Eastern redbud, Cercis canadensis (SIR-sis can-a-DEN-sis), native to Canada, is widely grown throughout the east and into Florida but is not a good choice for West Texas. It is adapted to acidic, well-drained soils, and requires frequent irrigation.

Texas redbud, Cercis canadensisvar. texensis, is a good choice for West Texas as it is adapted to our calcareous soils. The Texas redbud is smaller, more drought tolerant than the Eastern redbud. Flower color is bright, wine red except the Texas White Redbud, which has white flowers.

Oklahoma redbud, Cercis canadensis var. texensis “Oklahoma”, is a botanic variety out of the Texas redbud. The Oklahoma redbud is native to southern Oklahoma, is a smaller tree, drought tolerant and adapted to alkaline soils. Flower color is a dark burgundy, rosy magenta or wine red.

Mexican redbud, Cercis canadensis var. mexicana, is found in West Texas, New Mexico, and northern Mexico. Trees are more showy and drought tolerant than the Texas redbud, adapted to alkaline soils, and is smaller than the Eastern and Oklahoma varieties. Flower clusters bear blooms that are smaller than other redbuds and have deeper pigmentation.

Aside from the showy spring blooms, redbuds have other attributes that make them a good choice for a small landscape tree.



Pollinators flock to them. The showy blooms attract early bees foraging for a source of early spring nectar. Hummingbirds and butterflies also are attracted to the nectar. Seeds are eaten by birds.

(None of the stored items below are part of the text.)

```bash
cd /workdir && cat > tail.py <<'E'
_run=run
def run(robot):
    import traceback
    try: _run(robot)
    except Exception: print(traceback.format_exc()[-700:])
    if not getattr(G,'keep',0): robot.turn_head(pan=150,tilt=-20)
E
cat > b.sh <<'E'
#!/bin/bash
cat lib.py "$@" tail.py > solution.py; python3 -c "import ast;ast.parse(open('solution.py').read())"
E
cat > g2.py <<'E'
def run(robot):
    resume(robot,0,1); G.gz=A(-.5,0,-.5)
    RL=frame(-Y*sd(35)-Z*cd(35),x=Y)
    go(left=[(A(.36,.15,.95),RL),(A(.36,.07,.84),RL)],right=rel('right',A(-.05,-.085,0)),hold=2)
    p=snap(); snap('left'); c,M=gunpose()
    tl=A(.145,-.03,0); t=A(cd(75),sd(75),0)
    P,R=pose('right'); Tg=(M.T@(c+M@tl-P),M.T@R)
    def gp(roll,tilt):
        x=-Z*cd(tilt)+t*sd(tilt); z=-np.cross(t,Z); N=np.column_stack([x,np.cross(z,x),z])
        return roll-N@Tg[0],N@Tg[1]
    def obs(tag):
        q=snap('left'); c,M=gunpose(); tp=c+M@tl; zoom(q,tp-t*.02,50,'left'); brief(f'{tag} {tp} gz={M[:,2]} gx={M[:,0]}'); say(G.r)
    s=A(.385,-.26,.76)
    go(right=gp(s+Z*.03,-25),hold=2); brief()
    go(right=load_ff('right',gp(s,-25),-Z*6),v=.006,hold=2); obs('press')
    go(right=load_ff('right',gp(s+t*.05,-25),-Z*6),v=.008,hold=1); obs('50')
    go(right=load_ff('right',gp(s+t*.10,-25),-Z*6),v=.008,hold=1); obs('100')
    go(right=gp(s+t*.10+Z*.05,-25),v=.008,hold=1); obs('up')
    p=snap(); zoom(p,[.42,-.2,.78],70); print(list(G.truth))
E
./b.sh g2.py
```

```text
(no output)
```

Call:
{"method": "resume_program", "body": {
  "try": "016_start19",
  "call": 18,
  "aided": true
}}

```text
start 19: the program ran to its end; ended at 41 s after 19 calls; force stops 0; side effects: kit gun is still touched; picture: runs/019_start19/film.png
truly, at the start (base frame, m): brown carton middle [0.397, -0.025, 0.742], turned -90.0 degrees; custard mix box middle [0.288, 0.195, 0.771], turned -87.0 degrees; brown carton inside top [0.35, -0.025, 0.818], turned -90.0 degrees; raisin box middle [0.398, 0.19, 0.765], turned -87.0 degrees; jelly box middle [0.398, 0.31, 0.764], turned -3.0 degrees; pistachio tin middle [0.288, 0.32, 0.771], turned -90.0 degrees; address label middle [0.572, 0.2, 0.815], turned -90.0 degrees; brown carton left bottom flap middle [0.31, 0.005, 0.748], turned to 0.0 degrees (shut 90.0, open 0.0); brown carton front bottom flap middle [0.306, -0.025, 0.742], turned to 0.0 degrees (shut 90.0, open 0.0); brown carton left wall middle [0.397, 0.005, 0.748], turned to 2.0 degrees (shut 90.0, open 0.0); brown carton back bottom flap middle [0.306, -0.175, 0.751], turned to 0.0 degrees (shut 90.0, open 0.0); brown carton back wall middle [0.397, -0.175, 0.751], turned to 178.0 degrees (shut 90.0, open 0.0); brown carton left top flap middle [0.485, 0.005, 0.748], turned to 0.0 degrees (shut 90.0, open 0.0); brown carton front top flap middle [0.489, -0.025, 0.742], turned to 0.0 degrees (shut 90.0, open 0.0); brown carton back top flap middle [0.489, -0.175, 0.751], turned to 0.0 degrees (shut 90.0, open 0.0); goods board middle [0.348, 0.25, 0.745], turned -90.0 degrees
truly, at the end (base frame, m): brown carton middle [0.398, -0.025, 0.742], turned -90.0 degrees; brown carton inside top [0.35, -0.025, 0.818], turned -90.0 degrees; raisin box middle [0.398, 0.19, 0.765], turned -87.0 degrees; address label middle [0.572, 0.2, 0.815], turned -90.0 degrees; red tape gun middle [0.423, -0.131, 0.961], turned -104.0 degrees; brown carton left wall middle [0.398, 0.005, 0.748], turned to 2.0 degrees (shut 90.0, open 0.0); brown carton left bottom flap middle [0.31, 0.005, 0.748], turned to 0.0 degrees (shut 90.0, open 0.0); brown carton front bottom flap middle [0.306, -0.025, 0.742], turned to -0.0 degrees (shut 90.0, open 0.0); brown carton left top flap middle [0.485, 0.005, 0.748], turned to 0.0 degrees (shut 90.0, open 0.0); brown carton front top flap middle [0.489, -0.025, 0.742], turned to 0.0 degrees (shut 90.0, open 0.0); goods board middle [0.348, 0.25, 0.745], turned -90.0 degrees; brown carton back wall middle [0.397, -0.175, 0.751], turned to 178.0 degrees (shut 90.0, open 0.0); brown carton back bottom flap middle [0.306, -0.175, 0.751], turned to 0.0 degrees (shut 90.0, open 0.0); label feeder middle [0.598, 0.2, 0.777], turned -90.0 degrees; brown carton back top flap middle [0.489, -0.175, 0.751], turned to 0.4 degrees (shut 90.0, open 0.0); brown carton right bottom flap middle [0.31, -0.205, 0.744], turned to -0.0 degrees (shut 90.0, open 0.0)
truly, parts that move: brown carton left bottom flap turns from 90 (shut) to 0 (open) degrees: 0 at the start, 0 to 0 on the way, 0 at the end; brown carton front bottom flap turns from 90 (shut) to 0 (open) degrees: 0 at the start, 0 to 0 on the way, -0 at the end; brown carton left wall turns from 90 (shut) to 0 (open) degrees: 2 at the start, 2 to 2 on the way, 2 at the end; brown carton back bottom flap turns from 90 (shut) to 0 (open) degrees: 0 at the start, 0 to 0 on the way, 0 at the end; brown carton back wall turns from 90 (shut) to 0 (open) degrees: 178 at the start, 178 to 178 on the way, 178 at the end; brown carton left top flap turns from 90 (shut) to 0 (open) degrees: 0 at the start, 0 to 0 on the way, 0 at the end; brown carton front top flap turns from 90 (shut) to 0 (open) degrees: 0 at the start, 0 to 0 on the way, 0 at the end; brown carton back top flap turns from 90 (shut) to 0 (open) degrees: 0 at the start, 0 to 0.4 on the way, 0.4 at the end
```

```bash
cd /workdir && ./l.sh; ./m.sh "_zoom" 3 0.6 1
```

Redbuds are attractive landscape specimens as they are a small tree, growing to a height of 10 to 15 feet. They are effective when trained as multi-trunks, planted as a single specimen or when grouped in threes.

Flowers are persistent, dropping only when leaves bud out. Summer foliage has dark green, glossy, leathery, heart-shaped leaves with wavy margins.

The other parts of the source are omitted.